How I felt watching a play about myself
25 years of work documenting the Israeli occupation has miraculously become a work of art.
The lights in the Ha-Asurim theater hall went out and the show began. I had no idea what I had let myself in for.
I was visiting the Israel Fringe Theater Festival in Acre's Old City, as I do every year. I'd read a review by Zipi Shohat in Haaretz about the play "Key Words," in which my name was mentioned. But a whole play about me? Moi?
I felt I had received a punch in the gut. For the next hour and 15 minutes I sat with a lump in my throat and a chill down my spine, feeling emotionally spent. It was like suddenly seeing your image on a huge billboard, or a giant mirror showing you and your work.

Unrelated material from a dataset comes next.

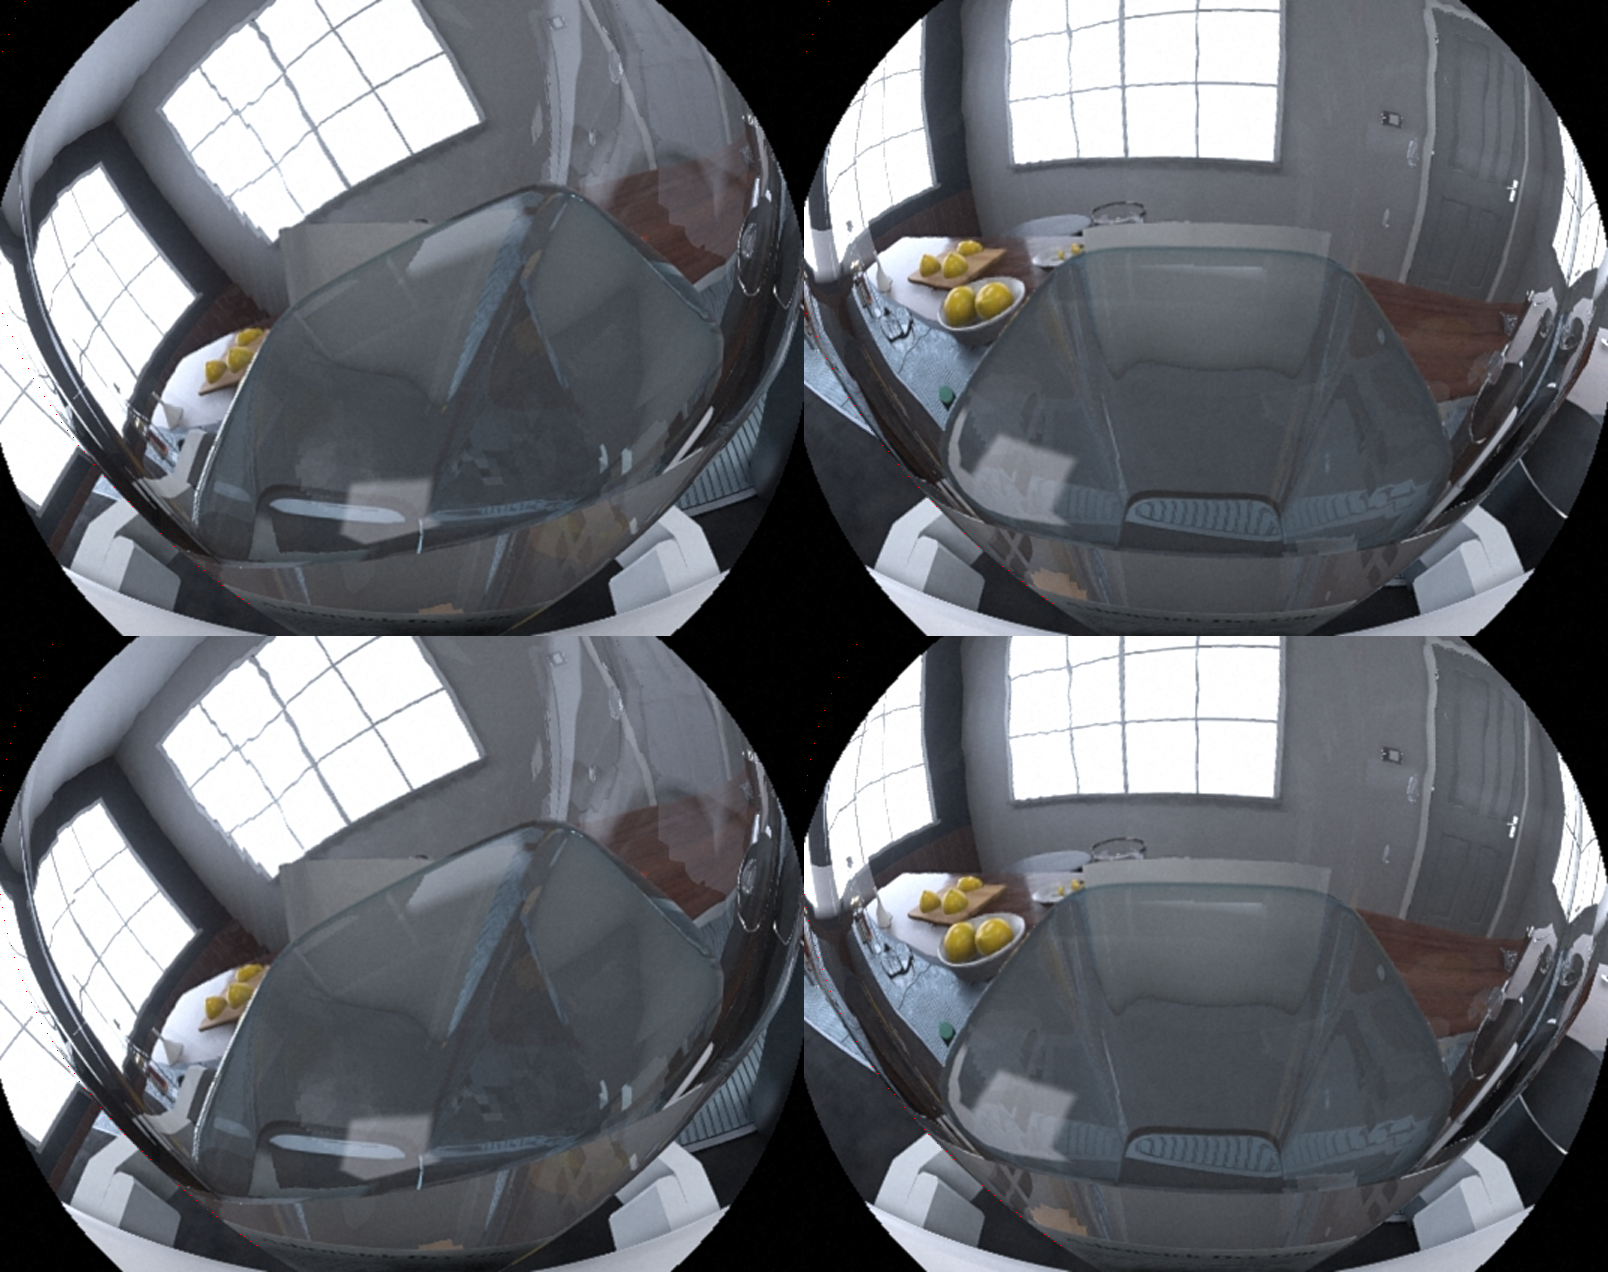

Almost 25 years of Sisyphean, frustrating work documenting the Israeli occupation had miraculously become a work of art.
Gavriel Hadar, an excellent actor in a red golf shirt, a tiny notebook in his hand, plays me. And this man is me. Strange, confusing, flattering, moving. I felt recharged for another 25 years of reporting. After all, the show must go on.
Stories long forgotten suddenly received new life. The dead, injured, deported and tortured, the women giving birth, the children and elderly - all seemed to come to life in that hall. Headlines I had worked on with Miki Kratsman, my regular photographer, echoed in the air. The reports about the wondrous Machsom Watch women, the IDF spokesman's appallingly sanctimonious comments and the ranting-raving talkbacks brought it all back - on the stage.
Theater written about reality, transformed into reality again before my unbelieving eyes. I sat completing sentences in my head, mumbling them quietly, as I once saw playwright Hanoch Levin do on the theater steps in the unforgettable general rehearsal for Requiem, his last play.
The on-stage Gideon Levy is driven off by an elderly Palestinian. I too have become in the eyes of playwrite Eldar Galor a part of the occupation machine.
I did not agree with the assumption that we are the real victims. Nor do I have any idea how other people see the play. I only know that the anonymous young woman who sat facing me couldn't stop crying. I found Martin Mugliner's direction fascinating and the actors superb. But who the hell am I to judge?
Afterward we all - actors, director, playwrite, musician, lighting man and I - sat and talked. I don't have a clue what I told them, I was too excited. One man told me at the exit that my work was too serious for such a personality cult. Oded Kotler told me he'd rather read my original stories, as they appear in the newspaper. But never have I felt such satisfaction from my journalistic work as I did in that hall. Never have I been so proud that another chilling story of mine about abuse committed by IDF soldiers, appears Friday in this paper you are now reading.
Granted, a play is just a play and Acre is only Acre. But maybe, I thought for one moment in Ha-Asurim hall, it hasn't all been in vain.